Some populations of brown seaweed species inhabit metal-polluted environments and can develop tolerance to metal stress, but the mechanisms by which this is accomplished are still to be elucidated. To address this, the responses of two strains of the model brown alga Ectocarpus siliculosus isolated from sites with different histories of metal contamination exposed to total copper (CuT) concentrations ranging between 0 and 2.4 μM for 10 days were investigated. The synthesis of the metal-chelator phytochelatin (PCs) and relative levels of transcripts encoding the enzymes γ-glutamylcysteine synthetase (γ-GCS), glutathione synthase (GS) and phytochelatin synthase (PCS) that participate in the PC biosynthetic pathway were measured, along with the effects on growth, and adsorption and uptake of Cu. Growth of strain LIA, from a pristine site in Scotland, was inhibited to a greater extent, and at lower concentrations, than that of Es524, isolated from a Cu-contaminated site in Chile. Concentrations of intra-cellular Cu were higher and the exchangeable fraction was lower in LIA than Es524, especially at the highest exposure levels. Total glutathione concentrations increased in both strains with Cu exposure, whereas total PCs levels were higher in Es524 than LIA; PC2 and PC3 were detected in Es524 but PC2 only was found in LIA. The greater production and levels of polymerisation of PCs in Es524 can be explained by the up-regulation of genes encoding for key enzymes involved in the synthesis of PCs.
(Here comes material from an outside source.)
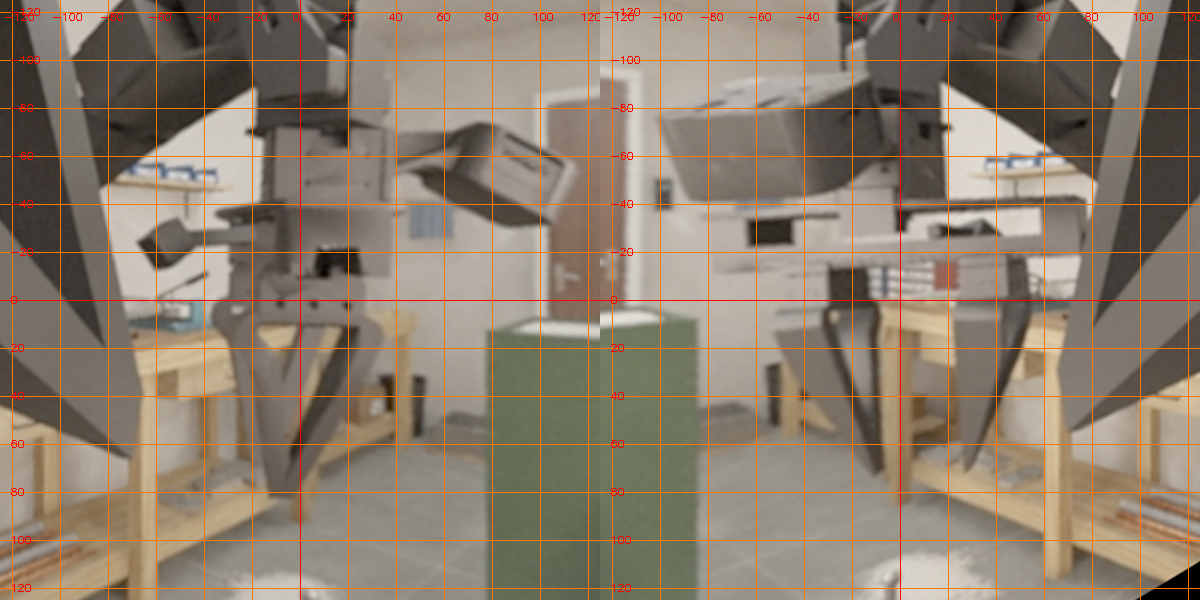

In Es524 there was an increase in the transcripts of γ-GCS, GS and PCS, particularly under high Cu exposure, whereas in LIA4 transcripts of γ-GCS1 increased only slightly, γ-GCS2 and GS decreased and PCS did not change. The consequences of higher intra-cellular concentrations of Cu, lower production of PCs, and lower expression of enzymes involved in GSH-PCs synthesis may be contributing to an induced oxidative stress condition in LIA, which explains, at least in part, the observed sensitivity of LIA to Cu. Therefore, responses to Cu exposure in E. siliculosus relate to the contamination histories of the locations from where the strains were isolated and differences in Cu exclusion and PCs production are in part responsible for the development of intra-specific resistance.